For a distribution $T \in \mathscr{D}'(\Omega)$, we say that $T$ vanishes on the open subset $W \subset \Omega$ if $T[\varphi] = 0$ for all $\varphi \in \mathscr{D}(\Omega)$ with $\operatorname{supp} \varphi \subset W$. We denote that by $T\lvert_{\mathscr{D}(W)} \equiv 0$. Since $\mathscr{D}(W)$ has a canonical inclusion into $\mathscr{D}(\Omega)$, that is only a slight abuse of notation. We define the support of $T$ as the complement of the largest open subset of $\Omega$ on which it vanishes,

$$\operatorname{supp} T = \Omega \setminus \bigcup \bigl\{ W \subset \Omega : W\text{ open and } T\lvert_{\mathscr{D}(W)} \equiv 0\bigr\}.$$

Then we can identify $\mathscr{E}'(\Omega)$ with the space of distributions on $\Omega$ with compact support, $\{ T \in \mathscr{D}'(\Omega) : \operatorname{supp} T \text{ is compact}\}$. For if $T$ is a distribution with compact support $K$, we can choose a $\varphi \in \mathscr{D}(\Omega)$ such that $\varphi^{-1}(\{1\})$ is a neighbourhood of $K$, and define

$$\tilde{T}[f] := T[\varphi\cdot f]$$

for $f \in \mathscr{E}(\Omega)$. The functional $\tilde{T}$ does not depend on the choice of $\varphi$, for if $\psi\in \mathscr{D}(\Omega)$ such that $\psi^{-1}(\{1\})$ is a neighbourhood of $K$, then $\varphi\cdot f - \psi\cdot f = (\varphi - \psi)\cdot f$ is, for every $f\in \mathscr{E}(\Omega)$, a test function that vanishes in a neighbourhood of $K$, so $\operatorname{supp} (\varphi - \psi)\cdot f \subset \Omega\setminus \operatorname{supp} T$, whence $T[(\varphi - \psi)\cdot f] = 0$. Since the map $\mu_{\varphi} \colon \mathscr{E}(\Omega) \to \mathscr{D}(\Omega);\; f \mapsto \varphi \cdot f$ is continuous for every $\varphi\in \mathscr{D}(\Omega)$, we have $\tilde{T} \in \mathscr{E}'(\Omega)$.
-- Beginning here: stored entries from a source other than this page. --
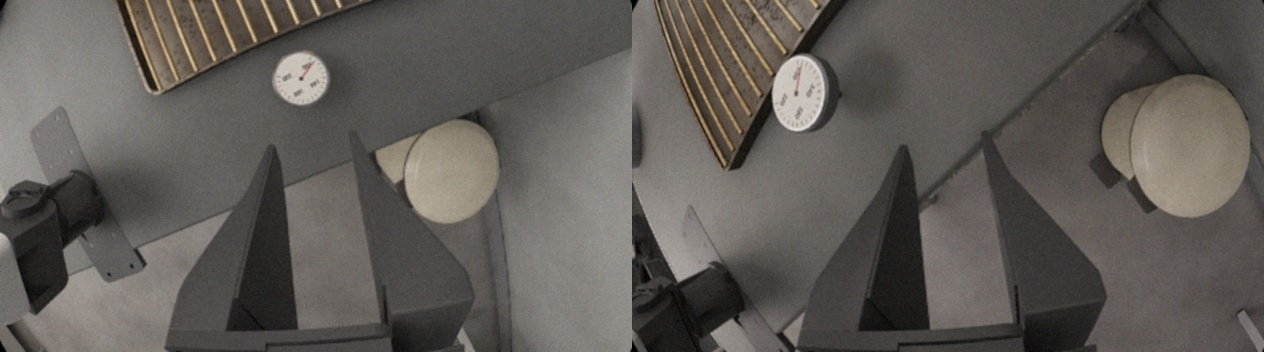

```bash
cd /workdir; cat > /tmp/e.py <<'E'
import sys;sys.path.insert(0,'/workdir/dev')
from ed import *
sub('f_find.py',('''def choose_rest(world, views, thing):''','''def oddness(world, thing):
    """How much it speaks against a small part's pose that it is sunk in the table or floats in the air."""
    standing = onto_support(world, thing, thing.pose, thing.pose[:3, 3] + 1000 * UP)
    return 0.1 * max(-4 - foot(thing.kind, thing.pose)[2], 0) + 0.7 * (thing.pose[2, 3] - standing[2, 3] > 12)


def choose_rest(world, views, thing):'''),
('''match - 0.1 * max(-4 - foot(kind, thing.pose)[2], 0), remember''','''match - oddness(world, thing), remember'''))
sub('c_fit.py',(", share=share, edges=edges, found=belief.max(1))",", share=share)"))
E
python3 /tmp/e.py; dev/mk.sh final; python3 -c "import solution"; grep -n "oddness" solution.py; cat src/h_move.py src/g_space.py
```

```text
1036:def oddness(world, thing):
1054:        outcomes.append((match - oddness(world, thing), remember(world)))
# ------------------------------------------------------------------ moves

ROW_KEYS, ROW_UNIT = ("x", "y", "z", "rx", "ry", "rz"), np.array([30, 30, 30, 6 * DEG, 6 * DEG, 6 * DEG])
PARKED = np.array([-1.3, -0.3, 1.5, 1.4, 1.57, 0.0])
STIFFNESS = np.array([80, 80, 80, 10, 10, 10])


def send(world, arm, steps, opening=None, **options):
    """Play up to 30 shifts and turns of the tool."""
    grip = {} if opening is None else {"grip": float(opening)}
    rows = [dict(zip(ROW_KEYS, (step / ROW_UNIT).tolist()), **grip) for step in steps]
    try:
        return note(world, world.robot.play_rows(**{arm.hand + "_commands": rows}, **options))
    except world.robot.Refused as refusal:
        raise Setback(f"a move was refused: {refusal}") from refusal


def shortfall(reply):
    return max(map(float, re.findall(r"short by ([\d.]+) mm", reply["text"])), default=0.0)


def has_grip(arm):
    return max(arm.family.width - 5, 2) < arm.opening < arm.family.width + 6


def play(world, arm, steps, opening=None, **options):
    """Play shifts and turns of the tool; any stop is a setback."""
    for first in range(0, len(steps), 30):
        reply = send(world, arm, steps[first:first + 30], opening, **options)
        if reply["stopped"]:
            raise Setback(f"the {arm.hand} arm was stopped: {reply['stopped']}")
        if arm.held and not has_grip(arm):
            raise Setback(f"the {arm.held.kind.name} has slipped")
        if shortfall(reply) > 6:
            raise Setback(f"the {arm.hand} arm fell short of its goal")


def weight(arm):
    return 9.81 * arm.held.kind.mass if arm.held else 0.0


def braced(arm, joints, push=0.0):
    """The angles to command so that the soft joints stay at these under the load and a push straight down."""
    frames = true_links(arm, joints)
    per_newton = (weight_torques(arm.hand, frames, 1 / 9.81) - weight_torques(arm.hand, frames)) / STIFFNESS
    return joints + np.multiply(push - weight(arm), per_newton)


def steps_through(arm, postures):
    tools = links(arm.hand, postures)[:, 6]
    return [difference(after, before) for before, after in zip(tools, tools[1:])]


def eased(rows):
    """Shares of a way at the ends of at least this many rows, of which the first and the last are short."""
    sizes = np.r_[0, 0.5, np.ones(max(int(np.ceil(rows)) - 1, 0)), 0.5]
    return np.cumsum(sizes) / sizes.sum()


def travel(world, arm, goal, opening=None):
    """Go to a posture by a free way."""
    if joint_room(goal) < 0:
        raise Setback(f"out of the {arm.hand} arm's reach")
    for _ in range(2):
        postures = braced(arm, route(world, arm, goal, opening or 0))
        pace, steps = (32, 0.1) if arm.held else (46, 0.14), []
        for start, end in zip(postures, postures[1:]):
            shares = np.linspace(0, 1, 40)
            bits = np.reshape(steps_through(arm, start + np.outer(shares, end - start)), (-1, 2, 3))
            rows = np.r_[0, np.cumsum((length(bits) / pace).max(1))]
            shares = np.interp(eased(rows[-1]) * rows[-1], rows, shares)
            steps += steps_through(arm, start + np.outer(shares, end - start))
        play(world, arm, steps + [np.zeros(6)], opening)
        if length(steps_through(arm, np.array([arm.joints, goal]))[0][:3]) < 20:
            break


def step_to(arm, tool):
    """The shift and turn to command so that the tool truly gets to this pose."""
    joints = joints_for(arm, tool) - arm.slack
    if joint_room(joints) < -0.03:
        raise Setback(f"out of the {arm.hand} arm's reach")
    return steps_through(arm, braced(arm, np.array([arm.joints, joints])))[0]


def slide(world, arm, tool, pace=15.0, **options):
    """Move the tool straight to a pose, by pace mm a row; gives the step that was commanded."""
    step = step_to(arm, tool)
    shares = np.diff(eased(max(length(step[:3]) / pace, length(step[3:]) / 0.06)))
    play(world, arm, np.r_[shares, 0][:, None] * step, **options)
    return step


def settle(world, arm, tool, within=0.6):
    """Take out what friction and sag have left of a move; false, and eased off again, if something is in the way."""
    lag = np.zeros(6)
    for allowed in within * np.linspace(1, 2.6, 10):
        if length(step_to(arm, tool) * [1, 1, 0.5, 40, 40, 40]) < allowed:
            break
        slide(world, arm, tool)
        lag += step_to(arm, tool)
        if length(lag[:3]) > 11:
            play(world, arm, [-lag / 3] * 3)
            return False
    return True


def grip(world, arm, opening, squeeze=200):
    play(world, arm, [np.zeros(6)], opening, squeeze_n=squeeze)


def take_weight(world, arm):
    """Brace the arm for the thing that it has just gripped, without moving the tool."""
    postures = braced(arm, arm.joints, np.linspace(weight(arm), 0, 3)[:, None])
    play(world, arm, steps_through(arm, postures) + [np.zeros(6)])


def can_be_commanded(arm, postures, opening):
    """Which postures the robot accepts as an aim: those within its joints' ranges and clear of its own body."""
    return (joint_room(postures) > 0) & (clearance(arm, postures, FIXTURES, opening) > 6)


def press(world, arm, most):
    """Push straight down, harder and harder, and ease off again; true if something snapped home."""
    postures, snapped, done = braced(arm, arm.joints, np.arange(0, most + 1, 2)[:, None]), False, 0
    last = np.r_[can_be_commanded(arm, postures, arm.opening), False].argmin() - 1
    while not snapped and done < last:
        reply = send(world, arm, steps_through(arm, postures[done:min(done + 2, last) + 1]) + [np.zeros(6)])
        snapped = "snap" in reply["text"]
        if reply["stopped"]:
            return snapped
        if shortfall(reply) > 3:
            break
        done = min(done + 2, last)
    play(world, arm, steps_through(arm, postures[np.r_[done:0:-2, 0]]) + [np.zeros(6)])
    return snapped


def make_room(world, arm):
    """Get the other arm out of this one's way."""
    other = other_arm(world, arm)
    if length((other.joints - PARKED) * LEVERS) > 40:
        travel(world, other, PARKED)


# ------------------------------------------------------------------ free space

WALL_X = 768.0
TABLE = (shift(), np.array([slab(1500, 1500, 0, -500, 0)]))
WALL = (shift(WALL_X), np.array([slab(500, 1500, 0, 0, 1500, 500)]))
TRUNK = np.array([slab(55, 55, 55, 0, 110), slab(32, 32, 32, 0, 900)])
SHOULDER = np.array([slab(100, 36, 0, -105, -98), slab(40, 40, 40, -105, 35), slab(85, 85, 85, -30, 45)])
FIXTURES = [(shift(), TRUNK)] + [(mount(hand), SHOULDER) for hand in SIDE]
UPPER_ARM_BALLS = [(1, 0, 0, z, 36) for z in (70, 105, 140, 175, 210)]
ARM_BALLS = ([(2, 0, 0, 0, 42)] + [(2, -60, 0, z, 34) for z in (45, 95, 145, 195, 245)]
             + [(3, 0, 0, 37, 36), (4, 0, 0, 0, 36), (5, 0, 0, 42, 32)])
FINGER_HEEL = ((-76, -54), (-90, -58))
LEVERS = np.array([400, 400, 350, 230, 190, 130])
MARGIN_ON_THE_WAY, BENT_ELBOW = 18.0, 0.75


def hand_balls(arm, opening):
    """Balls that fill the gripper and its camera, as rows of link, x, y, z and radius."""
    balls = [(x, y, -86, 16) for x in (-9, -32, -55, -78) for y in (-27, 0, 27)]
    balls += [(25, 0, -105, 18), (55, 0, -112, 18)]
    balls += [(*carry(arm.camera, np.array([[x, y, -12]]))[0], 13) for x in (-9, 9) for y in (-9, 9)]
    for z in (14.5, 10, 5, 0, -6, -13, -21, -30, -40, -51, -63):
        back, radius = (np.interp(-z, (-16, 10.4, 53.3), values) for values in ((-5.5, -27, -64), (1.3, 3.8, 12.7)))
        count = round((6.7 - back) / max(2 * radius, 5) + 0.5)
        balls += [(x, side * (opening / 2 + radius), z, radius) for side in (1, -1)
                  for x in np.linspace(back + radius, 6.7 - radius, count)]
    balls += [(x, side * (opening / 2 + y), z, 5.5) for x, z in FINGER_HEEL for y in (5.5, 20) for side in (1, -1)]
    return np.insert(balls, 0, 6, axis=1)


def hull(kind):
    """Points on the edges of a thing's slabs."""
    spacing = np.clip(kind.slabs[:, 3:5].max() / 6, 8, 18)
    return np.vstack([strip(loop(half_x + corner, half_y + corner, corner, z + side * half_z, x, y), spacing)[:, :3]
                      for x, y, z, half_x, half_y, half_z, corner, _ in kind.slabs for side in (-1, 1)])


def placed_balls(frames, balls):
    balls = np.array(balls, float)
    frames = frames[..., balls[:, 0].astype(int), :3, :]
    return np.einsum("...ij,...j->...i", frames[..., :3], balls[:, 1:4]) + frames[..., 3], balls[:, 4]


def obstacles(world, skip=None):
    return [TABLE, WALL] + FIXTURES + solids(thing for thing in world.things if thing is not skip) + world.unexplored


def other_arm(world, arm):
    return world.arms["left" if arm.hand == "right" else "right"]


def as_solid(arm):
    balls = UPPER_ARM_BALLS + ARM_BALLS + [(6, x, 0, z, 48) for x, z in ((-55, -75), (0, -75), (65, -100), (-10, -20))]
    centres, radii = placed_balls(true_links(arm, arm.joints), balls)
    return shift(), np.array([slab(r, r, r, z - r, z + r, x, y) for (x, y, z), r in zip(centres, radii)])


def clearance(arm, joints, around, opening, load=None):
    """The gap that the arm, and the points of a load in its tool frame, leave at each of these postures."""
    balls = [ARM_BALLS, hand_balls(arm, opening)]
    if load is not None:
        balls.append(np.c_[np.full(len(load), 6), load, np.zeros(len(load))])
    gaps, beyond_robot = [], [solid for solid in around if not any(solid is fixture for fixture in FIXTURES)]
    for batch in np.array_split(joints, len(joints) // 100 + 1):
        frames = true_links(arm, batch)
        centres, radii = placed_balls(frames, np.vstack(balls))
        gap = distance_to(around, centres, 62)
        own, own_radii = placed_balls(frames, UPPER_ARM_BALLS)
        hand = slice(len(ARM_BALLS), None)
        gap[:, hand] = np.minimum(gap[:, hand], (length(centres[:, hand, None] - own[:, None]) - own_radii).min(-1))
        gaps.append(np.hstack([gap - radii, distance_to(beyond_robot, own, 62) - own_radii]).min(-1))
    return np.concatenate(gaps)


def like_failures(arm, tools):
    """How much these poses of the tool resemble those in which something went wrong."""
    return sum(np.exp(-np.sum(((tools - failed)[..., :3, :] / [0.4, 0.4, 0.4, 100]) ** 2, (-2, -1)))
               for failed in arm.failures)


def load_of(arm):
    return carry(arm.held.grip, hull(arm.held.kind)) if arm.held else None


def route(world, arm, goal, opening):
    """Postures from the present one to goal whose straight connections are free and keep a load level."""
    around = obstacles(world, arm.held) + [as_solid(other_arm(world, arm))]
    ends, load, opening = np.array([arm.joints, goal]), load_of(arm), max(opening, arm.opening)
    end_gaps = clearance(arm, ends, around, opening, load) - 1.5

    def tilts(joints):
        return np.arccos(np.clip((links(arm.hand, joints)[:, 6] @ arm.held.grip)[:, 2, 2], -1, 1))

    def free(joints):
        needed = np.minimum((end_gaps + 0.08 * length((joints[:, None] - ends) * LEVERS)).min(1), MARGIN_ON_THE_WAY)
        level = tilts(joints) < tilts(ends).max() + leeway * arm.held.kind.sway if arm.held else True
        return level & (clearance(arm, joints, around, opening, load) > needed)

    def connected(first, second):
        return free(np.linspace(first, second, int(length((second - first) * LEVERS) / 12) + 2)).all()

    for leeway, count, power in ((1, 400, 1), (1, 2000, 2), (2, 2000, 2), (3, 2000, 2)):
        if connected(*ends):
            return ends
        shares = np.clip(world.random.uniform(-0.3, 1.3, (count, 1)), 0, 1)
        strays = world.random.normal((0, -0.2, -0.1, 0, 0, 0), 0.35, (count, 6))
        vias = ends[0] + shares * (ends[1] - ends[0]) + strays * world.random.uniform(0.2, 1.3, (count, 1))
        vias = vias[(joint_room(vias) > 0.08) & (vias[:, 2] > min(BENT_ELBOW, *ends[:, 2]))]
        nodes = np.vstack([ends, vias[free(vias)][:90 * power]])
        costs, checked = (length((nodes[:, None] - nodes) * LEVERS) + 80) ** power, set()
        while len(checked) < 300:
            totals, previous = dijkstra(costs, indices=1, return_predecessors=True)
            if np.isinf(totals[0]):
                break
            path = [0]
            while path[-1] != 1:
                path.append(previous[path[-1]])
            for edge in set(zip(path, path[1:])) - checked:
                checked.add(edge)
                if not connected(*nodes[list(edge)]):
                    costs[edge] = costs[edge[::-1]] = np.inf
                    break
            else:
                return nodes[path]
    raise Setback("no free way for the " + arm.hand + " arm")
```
Conversely, since the inclusion $\mathscr{D}(\Omega) \hookrightarrow \mathscr{E}(\Omega)$ is continuous and has dense image, we have a canonical inclusion $\rho \colon \mathscr{E}'(\Omega) \hookrightarrow \mathscr{D}'(\Omega)$, so every element of $\mathscr{E}'(\Omega)$ "is" a distribution on $\Omega$, and since every neighbourood of $0$ in $\mathscr{E}(\Omega)$ constrains only the behaviour on some compact subset of $\Omega$, that distribution has compact support. One then verifies that $\rho(\tilde{T}) = T$ for $T \in \mathscr{D}'(\Omega)$ with compact support, and $\widetilde{\rho(S)} = S$ for $S \in \mathscr{E}(\Omega)$ to have the identification of $\mathscr{E}'(\Omega)$ with the space of distributions with compact support.